6. Exempt state merit-based aid that is administered by an institution, provided the awarding criteria satisfy the academic honor award/institutional academic scholarship legislative requirements.
This change would allow merit-based state aid to be exempted from team limits if the awarding criteria satisfy the legislative requirements for an academic honor award or institutional academic scholarship. This would allow additional sources of aid to be exempt and could reduce the amount of aid that counts toward a team’s limit without creating additional bureaucracy. The cabinet believes the safeguards in place through established awarding criteria would minimize abuse.
The cabinet discussed, but did not support, exempting state merit-based aid that is administered by the institution and does not satisfy any additional awarding criteria.
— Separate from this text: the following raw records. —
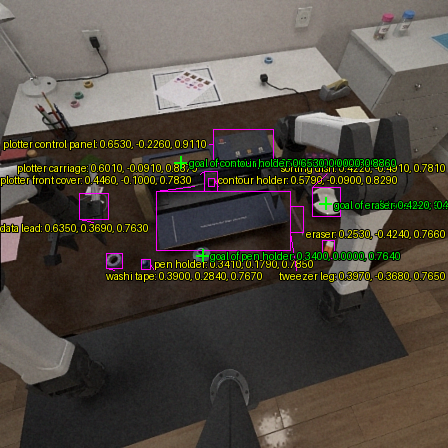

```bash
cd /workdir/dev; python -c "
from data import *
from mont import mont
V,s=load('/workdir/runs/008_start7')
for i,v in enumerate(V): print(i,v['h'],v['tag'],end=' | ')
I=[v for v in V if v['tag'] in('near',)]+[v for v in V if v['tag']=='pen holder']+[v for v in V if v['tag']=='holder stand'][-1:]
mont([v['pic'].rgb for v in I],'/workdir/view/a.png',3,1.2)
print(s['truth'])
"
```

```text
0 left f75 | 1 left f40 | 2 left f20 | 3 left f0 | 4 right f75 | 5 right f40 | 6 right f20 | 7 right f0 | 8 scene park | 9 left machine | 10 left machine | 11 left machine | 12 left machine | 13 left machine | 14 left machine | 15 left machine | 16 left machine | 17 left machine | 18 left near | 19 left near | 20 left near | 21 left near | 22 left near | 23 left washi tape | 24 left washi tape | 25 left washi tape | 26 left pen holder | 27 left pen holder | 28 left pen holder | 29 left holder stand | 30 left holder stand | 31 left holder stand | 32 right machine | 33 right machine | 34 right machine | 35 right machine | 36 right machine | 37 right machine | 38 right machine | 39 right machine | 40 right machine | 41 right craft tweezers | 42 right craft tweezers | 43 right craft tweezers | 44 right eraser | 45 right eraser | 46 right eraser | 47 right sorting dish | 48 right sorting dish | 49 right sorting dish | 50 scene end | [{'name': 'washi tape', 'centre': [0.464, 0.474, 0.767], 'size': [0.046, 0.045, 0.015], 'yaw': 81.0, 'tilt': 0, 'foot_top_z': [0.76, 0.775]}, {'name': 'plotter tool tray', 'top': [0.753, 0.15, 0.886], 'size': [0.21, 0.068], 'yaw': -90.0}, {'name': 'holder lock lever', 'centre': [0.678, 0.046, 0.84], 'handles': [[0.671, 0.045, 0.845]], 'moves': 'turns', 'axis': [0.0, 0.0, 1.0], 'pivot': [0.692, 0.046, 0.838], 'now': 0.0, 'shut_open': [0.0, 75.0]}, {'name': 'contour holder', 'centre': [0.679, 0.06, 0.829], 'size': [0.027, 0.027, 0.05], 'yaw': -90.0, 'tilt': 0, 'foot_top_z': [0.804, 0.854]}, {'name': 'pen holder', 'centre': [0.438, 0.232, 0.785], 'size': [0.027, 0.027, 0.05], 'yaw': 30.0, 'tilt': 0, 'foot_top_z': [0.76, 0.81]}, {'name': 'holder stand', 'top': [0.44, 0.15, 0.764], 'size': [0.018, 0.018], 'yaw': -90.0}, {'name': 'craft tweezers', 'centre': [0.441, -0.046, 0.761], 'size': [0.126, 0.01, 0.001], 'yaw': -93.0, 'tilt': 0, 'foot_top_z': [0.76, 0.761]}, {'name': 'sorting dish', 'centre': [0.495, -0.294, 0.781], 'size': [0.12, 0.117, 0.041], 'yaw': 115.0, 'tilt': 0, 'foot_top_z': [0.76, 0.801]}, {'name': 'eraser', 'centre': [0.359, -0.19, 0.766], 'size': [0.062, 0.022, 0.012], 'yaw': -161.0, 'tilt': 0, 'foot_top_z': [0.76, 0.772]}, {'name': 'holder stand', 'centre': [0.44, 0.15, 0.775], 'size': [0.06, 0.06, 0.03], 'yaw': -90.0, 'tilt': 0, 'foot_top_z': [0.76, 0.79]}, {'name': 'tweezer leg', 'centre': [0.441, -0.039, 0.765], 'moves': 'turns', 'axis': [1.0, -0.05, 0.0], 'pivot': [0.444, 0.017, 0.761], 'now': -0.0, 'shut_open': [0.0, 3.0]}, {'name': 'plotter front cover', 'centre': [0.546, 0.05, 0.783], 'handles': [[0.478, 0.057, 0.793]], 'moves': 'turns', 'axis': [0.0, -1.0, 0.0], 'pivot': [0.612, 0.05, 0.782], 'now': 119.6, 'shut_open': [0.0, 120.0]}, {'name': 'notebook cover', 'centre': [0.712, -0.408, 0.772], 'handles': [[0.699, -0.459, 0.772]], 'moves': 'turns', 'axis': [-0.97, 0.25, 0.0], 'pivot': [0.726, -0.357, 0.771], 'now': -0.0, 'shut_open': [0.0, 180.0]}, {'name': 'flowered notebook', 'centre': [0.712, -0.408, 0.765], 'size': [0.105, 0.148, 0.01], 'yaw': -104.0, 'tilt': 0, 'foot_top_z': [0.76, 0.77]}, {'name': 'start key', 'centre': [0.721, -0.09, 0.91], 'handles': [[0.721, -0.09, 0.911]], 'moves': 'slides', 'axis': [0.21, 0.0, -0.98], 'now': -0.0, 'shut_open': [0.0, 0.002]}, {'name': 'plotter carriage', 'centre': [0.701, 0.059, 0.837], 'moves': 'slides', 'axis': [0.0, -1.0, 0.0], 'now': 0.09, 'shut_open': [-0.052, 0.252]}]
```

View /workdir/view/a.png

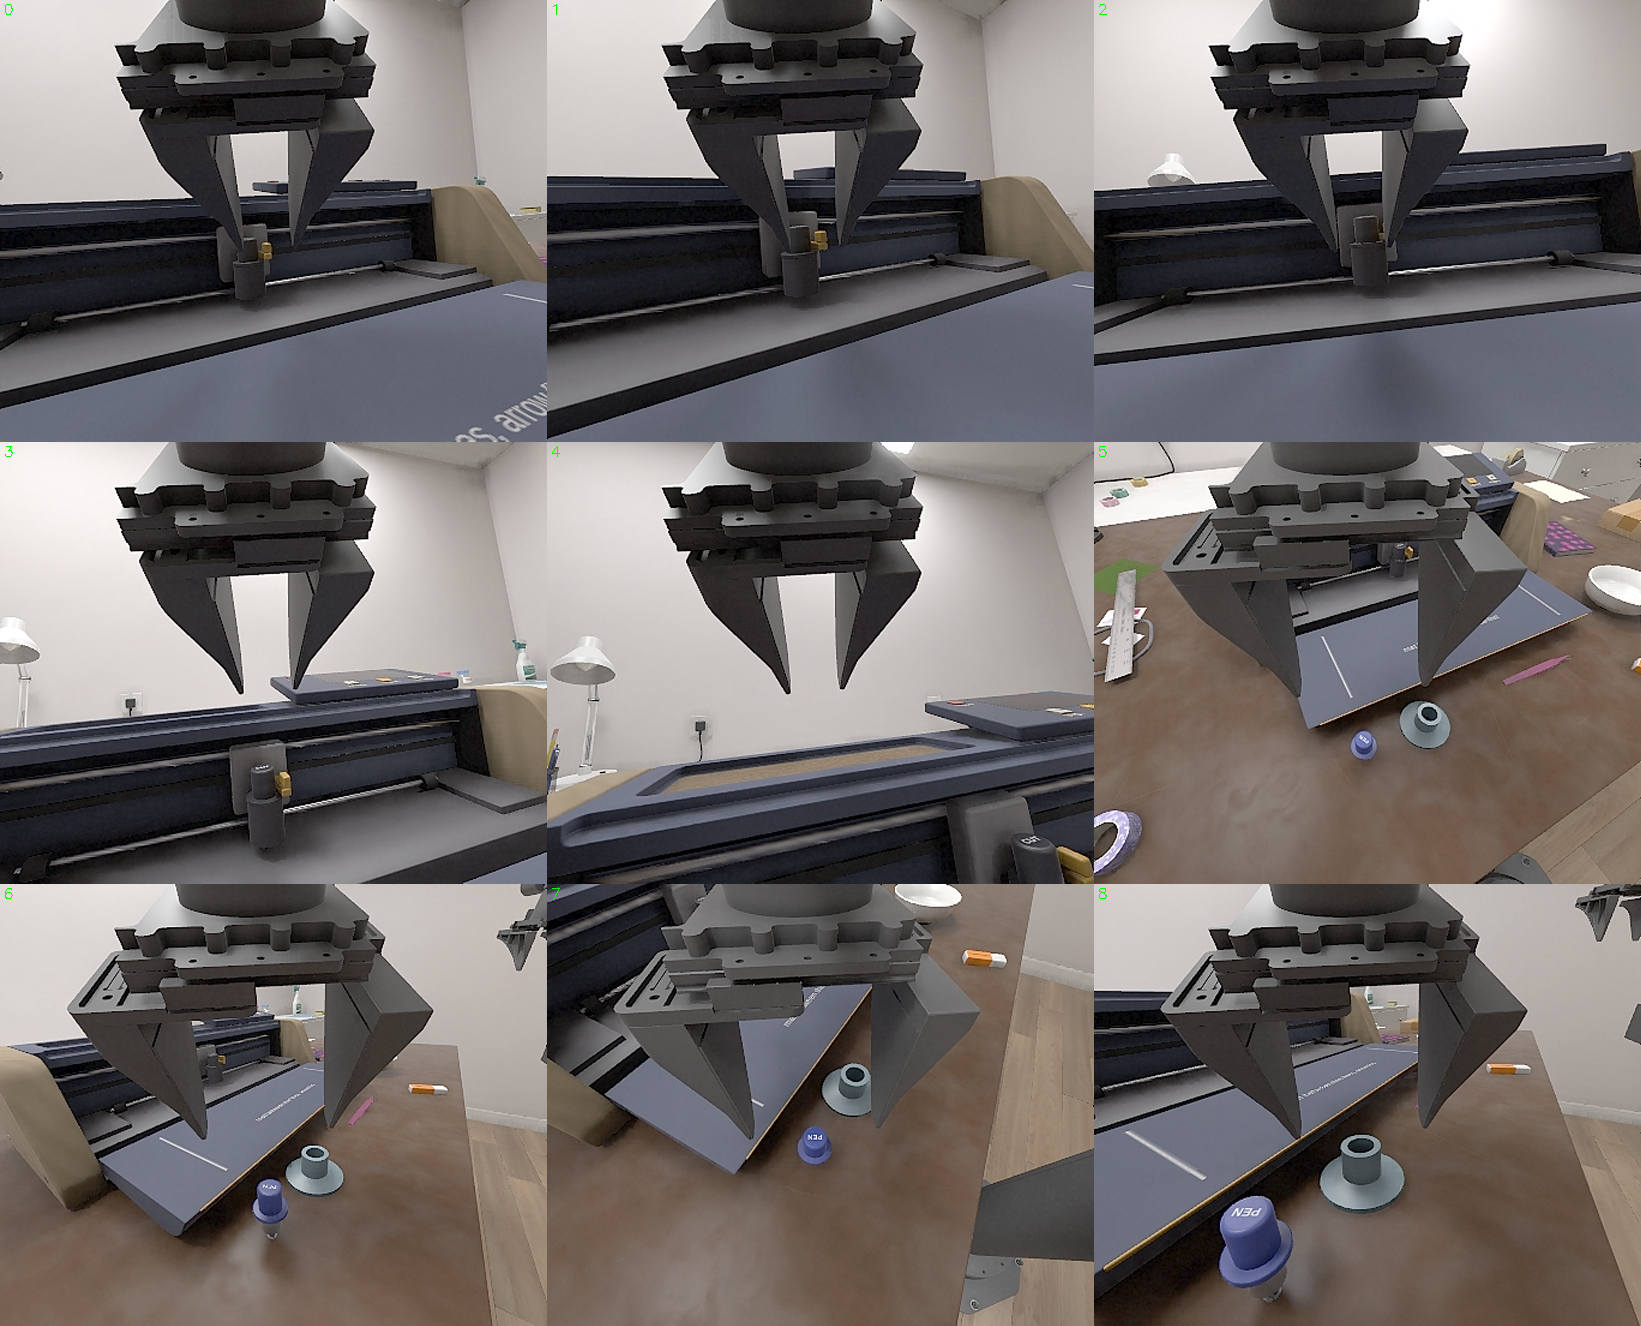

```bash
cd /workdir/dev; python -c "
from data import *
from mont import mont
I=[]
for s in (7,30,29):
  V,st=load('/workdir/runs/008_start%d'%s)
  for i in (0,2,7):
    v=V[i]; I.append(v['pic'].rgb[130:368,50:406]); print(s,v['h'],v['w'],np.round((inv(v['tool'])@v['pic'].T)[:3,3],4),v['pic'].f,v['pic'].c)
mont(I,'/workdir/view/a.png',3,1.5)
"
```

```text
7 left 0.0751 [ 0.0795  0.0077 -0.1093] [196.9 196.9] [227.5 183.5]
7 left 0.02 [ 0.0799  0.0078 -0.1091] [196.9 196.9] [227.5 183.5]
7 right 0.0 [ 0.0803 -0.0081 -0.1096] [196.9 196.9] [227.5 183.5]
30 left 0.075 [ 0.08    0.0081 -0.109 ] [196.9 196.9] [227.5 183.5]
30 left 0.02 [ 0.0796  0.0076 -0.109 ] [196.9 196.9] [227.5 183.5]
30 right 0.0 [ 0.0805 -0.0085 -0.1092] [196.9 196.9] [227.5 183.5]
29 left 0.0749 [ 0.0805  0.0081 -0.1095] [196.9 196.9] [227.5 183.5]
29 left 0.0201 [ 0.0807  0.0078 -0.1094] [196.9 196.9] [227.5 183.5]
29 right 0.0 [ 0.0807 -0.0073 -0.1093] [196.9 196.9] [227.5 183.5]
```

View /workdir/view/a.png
7. Allow institutional standards applicable to all students in general to govern institutional academic merit awards/scholarships.
The cabinet was divided on this concept, though it noted it would reinforce the philosophy that student-athletes should be treated similarly to students in general.
8. For sports other than basketball and football, exempt all institutional need-based aid from counting toward team limits.
The cabinet did not support this proposal because it could affect private institutions differently than public institutions and because of the varying amounts of need-based aid that institutions offer to students.
9. Permit athletics scholarships to be awarded up to the value of the cost of attendance.
The cabinet did not support this proposal because of the anticipated significant increase in expense and because the cost of attendance varies among institutions. Current NCAA rules do not prevent those who demonstrate financial need from receiving the full cost of attendance through other means.
10. Allow recruited basketball and football student-athletes to receive institutional financial aid granted without regard in any degree to athletics ability and compete without becoming a counter.
The cabinet did not support this proposal because of the potential for abuse that could result in recruiting inequities.
Calhoun will present the concepts during the Division I Issues Forum at the 2010 NCAA Convention in Atlanta. The cabinet will take the feedback from Convention and other sources and begin crafting legislative concepts in February.